Considero absolutamente refrescante surpreender um governante a dizer a verdade. E sinto-me verdadeiramente enternecido quando, para além de dizer a verdade, verifico que o dito governante se entrega a públicos exercícios de despojamento e humildade. Acreditem: em alturas assim não consigo travar um suspiro de apaziguamento interior. Porque são ocasiões como essas que me travam o cepticismo e põem de bem com a política.
Não é que geralmente considere que os governantes são um bando de mentirosos, para usar um substantivo colectivo tão do agrado de quem a gente sabe. Nada disso, creiam. Porém, a verdade é que também não penso o contrário, se é que me faço entender.
Vem tudo isto a propósito de quê? Eu explico: nem mais nem menos do que o artigo quinzenal de ontem do dr. Cunha e Silva, nosso ilustre vice-presidente, na revista do DN. E só pode pensar que exagero nos meus estados de alma quem não chegou a ler esse verdadeiro exercício de homenagem à verdade e de humilde entrega do seu a seu dono que constitui o magnífico texto com que nos brindou sua excelência.
O dr. Cunha escreveu desta vez sobre os parques empresariais. E fê-lo com um vigor tal que arrumou logo de entrada quem estivesse à espera ou do auto-elogio ou do discurso justificativo que é próprio dos governantes atormentados: os parques não foram invenção minha, jurou a pés juntos o nosso número dois. Porém, fui eu que os fiz. E eu, siderado, nem queria acreditar no que lia.
Quer dizer: o dr. Cunha, conforme ele próprio declara, foi um mero executor de um plano que o precedeu. E eu que pensava que a denominada Madeira Contemporânea tinha começado com a sua chegada ao poder...! Mas afinal, não: a coisa já vinha de trás, foram outros que a planearam. E foi preciso que saísse a terreiro o próprio dr. Cunha para ficarmos a saber que, contrariamente ao que muitos supunham, ele é muito mais homem de obrar do que homem de pensar.

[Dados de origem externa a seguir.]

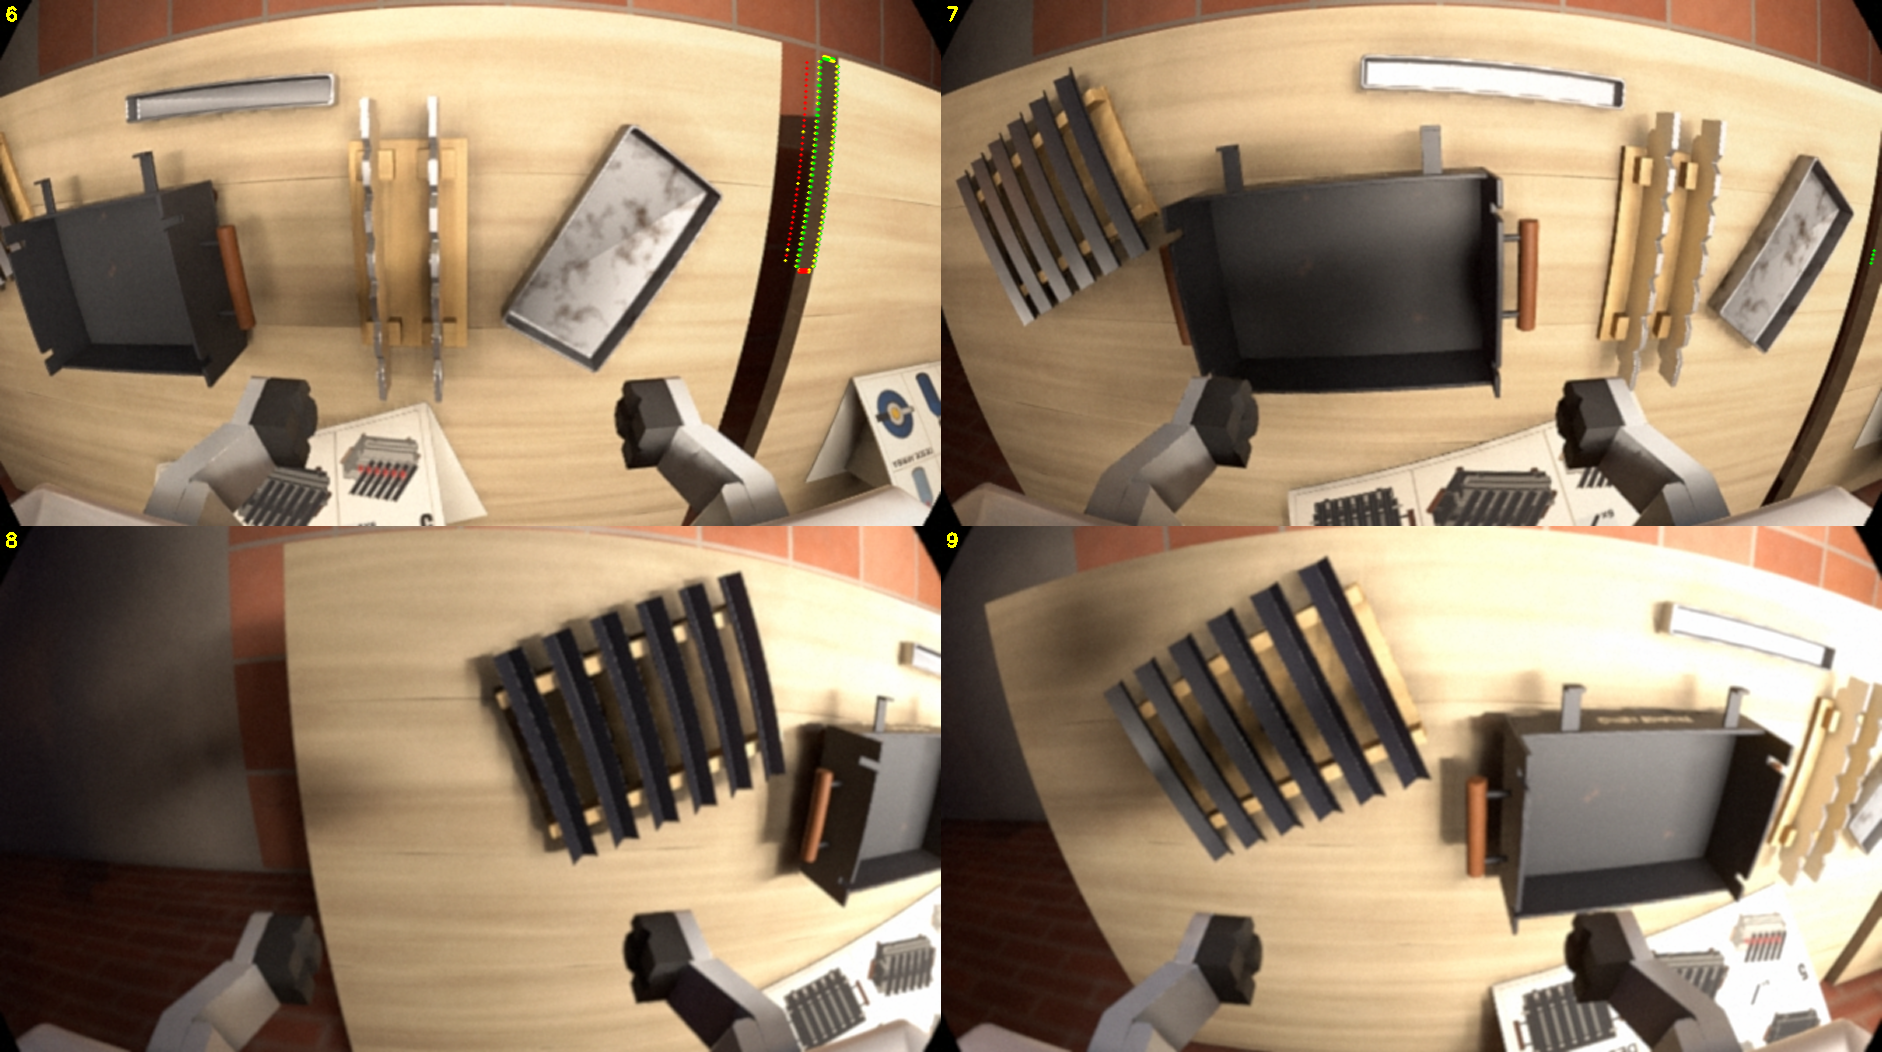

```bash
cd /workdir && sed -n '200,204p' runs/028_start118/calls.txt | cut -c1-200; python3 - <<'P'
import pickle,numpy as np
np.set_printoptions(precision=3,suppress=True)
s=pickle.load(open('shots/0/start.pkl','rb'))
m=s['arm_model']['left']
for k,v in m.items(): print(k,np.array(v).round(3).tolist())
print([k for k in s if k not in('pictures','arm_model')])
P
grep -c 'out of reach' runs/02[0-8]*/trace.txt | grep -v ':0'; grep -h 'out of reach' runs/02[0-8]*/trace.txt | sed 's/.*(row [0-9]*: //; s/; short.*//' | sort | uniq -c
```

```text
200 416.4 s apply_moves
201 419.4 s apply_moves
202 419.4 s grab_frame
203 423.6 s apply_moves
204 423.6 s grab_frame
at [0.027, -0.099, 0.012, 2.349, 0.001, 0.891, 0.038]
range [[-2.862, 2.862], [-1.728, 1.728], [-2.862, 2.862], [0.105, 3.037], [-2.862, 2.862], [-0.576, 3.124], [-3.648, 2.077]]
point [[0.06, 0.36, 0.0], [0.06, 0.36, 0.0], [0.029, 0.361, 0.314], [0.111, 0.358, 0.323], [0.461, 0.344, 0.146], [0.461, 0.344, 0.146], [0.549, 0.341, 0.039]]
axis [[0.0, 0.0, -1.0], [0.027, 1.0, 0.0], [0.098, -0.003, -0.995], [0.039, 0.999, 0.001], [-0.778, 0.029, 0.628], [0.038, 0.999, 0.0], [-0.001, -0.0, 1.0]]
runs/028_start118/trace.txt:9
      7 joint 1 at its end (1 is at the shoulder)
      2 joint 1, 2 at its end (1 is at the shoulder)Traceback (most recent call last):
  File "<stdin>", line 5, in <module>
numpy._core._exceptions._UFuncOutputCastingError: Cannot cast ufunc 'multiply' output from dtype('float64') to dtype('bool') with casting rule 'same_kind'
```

Aliás, um pouco mais à frente no seu artigo, o dr. Cunha discorre sobre a enorme maçada que lhe têm dado os ditos parques. Pode crer: simpatizei de imediato com o seu esforço. Até porque, não havendo empresas para instalar, é preciso muito trabalho, uma enorme abnegação, e uma coragem ao alcance de poucos para ser capaz de mandar construir parques empresariais. Pois bem, fiquem a saber que o nosso dr. Cunha mandou. Antes mesmo, veja-se bem, e admirem, o homem de acção e obra que temos a dita de ter como vice(!!!), de os terrenos onde foram instalados os tais parques estarem devidamente registados e legalmente desembaraçados, situação, aliás, que ainda hoje perdura.
(Até me fez lembrar aquele autarca, homem também de um obrar constante, que queria mandar fazer uma ponte, e que teve a coragem de responder à medida aos maldizentes e invejosos que lhe observavam que não havia por ali nem ribeiro nem rio que a justificasse: faça-se a ponte que do ribeiro ou do rio um dia se há-de tratar! E assim nasceu uma ponte por cima de coisa nenhuma)
Bem haja, pois, dr. Cunha. Enquanto uns pensam, o senhor obra. Ora isso, a par da humilde sinceridade com que o reconhece, não está ao alcance de todos. Só receio que, por este andar, ainda acabe por levar a modéstia ao ponto de declarar, daqui a quinze dias, que também nada tem a ver com as Sociedades de Desenvolvimento. Mas seja qual for a verdade, faça-nos o favor: diga-a sem medos ou complexos. Até porque, bem vistas as coisas, todos temos os nossos lugares de baixo no currículo...
Permita-me, já agora, uma referência à pérola de erudição que escolheu desta vez para nos iluminar o espírito. Péguy foi o escolhido da quinzena. E, por seu intermédio, ficámos a saber que o cavalheiro em questão terá dito qualquer coisa como isto: "o grande capitão não é o que nunca foi vencido, mas o que se bate sempre". Gostei da escolha. Confesso é que fiquei sem perceber se vosselência nos está a dizer, ainda que com as palavras e pensamentos de outrem, que não é homem de fugir da luta, ou se está simplesmente a mandar uma boca ao nosso presidente que, como se sabe, anda para aí a ameaçar que vai à guerra, mas acaba por esconder-se em casa. Já agora, se quiser fazer o favor de esclarecer, a malta até agradecia...
Bernardino da Purificação
Um comentário:
LOL!!!
A verdade é que há mais gente a obrar do que a pensar!